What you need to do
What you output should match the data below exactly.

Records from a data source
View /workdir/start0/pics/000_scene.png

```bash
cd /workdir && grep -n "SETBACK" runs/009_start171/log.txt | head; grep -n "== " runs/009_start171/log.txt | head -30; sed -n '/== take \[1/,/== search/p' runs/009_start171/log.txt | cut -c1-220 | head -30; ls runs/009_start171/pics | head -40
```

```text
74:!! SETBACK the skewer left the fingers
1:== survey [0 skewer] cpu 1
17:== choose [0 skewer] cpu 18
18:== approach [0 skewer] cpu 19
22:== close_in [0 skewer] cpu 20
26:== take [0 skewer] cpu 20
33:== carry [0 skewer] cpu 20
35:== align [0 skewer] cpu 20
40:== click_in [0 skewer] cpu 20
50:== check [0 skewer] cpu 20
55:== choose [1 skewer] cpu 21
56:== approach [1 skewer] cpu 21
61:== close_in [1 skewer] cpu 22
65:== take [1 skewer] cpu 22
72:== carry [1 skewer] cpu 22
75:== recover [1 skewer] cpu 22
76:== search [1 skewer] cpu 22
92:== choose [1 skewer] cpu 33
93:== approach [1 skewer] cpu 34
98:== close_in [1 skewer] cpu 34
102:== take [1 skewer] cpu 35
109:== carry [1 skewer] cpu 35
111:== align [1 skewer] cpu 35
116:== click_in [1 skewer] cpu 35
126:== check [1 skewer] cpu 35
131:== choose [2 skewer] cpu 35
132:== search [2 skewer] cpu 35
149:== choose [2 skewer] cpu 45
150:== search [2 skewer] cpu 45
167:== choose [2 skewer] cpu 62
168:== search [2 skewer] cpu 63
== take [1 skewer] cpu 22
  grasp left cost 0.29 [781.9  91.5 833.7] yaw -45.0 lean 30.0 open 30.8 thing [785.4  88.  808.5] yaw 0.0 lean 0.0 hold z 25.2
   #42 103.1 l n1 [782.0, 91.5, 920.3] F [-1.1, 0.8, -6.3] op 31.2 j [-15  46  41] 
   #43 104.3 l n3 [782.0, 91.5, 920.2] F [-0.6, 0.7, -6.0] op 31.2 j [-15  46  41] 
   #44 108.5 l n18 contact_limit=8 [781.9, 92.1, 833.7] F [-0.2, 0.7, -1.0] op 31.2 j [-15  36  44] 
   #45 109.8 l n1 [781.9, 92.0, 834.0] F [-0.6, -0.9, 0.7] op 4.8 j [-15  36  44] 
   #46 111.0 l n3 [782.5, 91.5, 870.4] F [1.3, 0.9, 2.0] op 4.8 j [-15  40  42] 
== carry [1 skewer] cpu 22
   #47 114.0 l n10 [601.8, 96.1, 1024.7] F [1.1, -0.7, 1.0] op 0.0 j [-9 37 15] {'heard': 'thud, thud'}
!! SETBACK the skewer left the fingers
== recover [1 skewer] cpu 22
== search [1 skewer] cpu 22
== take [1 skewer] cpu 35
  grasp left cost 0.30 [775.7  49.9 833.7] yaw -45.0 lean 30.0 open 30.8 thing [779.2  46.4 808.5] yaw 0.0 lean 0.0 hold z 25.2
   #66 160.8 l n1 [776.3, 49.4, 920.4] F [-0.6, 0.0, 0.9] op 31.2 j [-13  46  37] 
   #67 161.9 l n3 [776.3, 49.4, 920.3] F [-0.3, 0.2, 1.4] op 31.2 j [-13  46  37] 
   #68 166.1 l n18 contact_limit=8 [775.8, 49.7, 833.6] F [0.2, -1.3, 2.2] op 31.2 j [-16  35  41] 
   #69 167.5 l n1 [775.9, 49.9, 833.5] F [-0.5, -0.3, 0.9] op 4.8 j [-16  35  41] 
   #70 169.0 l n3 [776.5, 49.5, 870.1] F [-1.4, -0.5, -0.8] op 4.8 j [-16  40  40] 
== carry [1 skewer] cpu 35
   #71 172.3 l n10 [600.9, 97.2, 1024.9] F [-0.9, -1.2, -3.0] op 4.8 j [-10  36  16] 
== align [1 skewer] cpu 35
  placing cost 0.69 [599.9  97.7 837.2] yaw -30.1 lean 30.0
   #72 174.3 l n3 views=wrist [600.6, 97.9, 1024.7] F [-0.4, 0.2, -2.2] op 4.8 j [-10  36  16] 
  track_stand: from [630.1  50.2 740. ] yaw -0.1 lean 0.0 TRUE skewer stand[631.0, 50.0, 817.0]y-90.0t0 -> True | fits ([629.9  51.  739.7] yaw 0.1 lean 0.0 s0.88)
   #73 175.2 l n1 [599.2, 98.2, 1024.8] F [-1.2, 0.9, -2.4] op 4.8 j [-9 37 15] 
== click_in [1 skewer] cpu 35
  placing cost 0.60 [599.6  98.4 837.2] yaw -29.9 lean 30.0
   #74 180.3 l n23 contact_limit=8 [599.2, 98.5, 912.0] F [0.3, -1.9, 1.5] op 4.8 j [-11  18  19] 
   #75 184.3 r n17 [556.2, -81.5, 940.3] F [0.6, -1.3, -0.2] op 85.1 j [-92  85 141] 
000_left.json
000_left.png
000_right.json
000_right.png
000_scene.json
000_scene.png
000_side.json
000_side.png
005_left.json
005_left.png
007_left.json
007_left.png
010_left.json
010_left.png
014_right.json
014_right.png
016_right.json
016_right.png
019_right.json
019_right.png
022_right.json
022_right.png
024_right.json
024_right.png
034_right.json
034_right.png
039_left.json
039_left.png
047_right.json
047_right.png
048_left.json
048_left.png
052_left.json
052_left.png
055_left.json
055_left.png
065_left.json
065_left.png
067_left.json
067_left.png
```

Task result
View /workdir/start0/pics/000_scene.png

```bash
cd /workdir && grep -n "SETBACK" runs/009_start171/log.txt | head; grep -n "== " runs/009_start171/log.txt | head -30; sed -n '/== take \[1/,/== search/p' runs/009_start171/log.txt | cut -c1-220 | head -30; ls runs/009_start171/pics | head -40
```

```text
74:!! SETBACK the skewer left the fingers
1:== survey [0 skewer] cpu 1
17:== choose [0 skewer] cpu 18
18:== approach [0 skewer] cpu 19
22:== close_in [0 skewer] cpu 20
26:== take [0 skewer] cpu 20
33:== carry [0 skewer] cpu 20
35:== align [0 skewer] cpu 20
40:== click_in [0 skewer] cpu 20
50:== check [0 skewer] cpu 20
55:== choose [1 skewer] cpu 21
56:== approach [1 skewer] cpu 21
61:== close_in [1 skewer] cpu 22
65:== take [1 skewer] cpu 22
72:== carry [1 skewer] cpu 22
75:== recover [1 skewer] cpu 22
76:== search [1 skewer] cpu 22
92:== choose [1 skewer] cpu 33
93:== approach [1 skewer] cpu 34
98:== close_in [1 skewer] cpu 34
102:== take [1 skewer] cpu 35
109:== carry [1 skewer] cpu 35
111:== align [1 skewer] cpu 35
116:== click_in [1 skewer] cpu 35
126:== check [1 skewer] cpu 35
131:== choose [2 skewer] cpu 35
132:== search [2 skewer] cpu 35
149:== choose [2 skewer] cpu 45
150:== search [2 skewer] cpu 45
167:== choose [2 skewer] cpu 62
168:== search [2 skewer] cpu 63
== take [1 skewer] cpu 22
  grasp left cost 0.29 [781.9  91.5 833.7] yaw -45.0 lean 30.0 open 30.8 thing [785.4  88.  808.5] yaw 0.0 lean 0.0 hold z 25.2
   #42 103.1 l n1 [782.0, 91.5, 920.3] F [-1.1, 0.8, -6.3] op 31.2 j [-15  46  41] 
   #43 104.3 l n3 [782.0, 91.5, 920.2] F [-0.6, 0.7, -6.0] op 31.2 j [-15  46  41] 
   #44 108.5 l n18 contact_limit=8 [781.9, 92.1, 833.7] F [-0.2, 0.7, -1.0] op 31.2 j [-15  36  44] 
   #45 109.8 l n1 [781.9, 92.0, 834.0] F [-0.6, -0.9, 0.7] op 4.8 j [-15  36  44] 
   #46 111.0 l n3 [782.5, 91.5, 870.4] F [1.3, 0.9, 2.0] op 4.8 j [-15  40  42] 
== carry [1 skewer] cpu 22
   #47 114.0 l n10 [601.8, 96.1, 1024.7] F [1.1, -0.7, 1.0] op 0.0 j [-9 37 15] {'heard': 'thud, thud'}
!! SETBACK the skewer left the fingers
== recover [1 skewer] cpu 22
== search [1 skewer] cpu 22
== take [1 skewer] cpu 35
  grasp left cost 0.30 [775.7  49.9 833.7] yaw -45.0 lean 30.0 open 30.8 thing [779.2  46.4 808.5] yaw 0.0 lean 0.0 hold z 25.2
   #66 160.8 l n1 [776.3, 49.4, 920.4] F [-0.6, 0.0, 0.9] op 31.2 j [-13  46  37] 
   #67 161.9 l n3 [776.3, 49.4, 920.3] F [-0.3, 0.2, 1.4] op 31.2 j [-13  46  37] 
   #68 166.1 l n18 contact_limit=8 [775.8, 49.7, 833.6] F [0.2, -1.3, 2.2] op 31.2 j [-16  35  41] 
   #69 167.5 l n1 [775.9, 49.9, 833.5] F [-0.5, -0.3, 0.9] op 4.8 j [-16  35  41] 
   #70 169.0 l n3 [776.5, 49.5, 870.1] F [-1.4, -0.5, -0.8] op 4.8 j [-16  40  40] 
== carry [1 skewer] cpu 35
   #71 172.3 l n10 [600.9, 97.2, 1024.9] F [-0.9, -1.2, -3.0] op 4.8 j [-10  36  16] 
== align [1 skewer] cpu 35
  placing cost 0.69 [599.9  97.7 837.2] yaw -30.1 lean 30.0
   #72 174.3 l n3 views=wrist [600.6, 97.9, 1024.7] F [-0.4, 0.2, -2.2] op 4.8 j [-10  36  16] 
  track_stand: from [630.1  50.2 740. ] yaw -0.1 lean 0.0 TRUE skewer stand[631.0, 50.0, 817.0]y-90.0t0 -> True | fits ([629.9  51.  739.7] yaw 0.1 lean 0.0 s0.88)
   #73 175.2 l n1 [599.2, 98.2, 1024.8] F [-1.2, 0.9, -2.4] op 4.8 j [-9 37 15] 
== click_in [1 skewer] cpu 35
  placing cost 0.60 [599.6  98.4 837.2] yaw -29.9 lean 30.0
   #74 180.3 l n23 contact_limit=8 [599.2, 98.5, 912.0] F [0.3, -1.9, 1.5] op 4.8 j [-11  18  19] 
   #75 184.3 r n17 [556.2, -81.5, 940.3] F [0.6, -1.3, -0.2] op 85.1 j [-92  85 141] 
000_left.json
000_left.png
000_right.json
000_right.png
000_scene.json
000_scene.png
000_side.json
000_side.png
005_left.json
005_left.png
007_left.json
007_left.png
010_left.json
010_left.png
014_right.json
014_right.png
016_right.json
016_right.png
019_right.json
019_right.png
022_right.json
022_right.png
024_right.json
024_right.png
034_right.json
034_right.png
039_left.json
039_left.png
047_right.json
047_right.png
048_left.json
048_left.png
052_left.json
052_left.png
055_left.json
055_left.png
065_left.json
065_left.png
067_left.json
067_left.png
```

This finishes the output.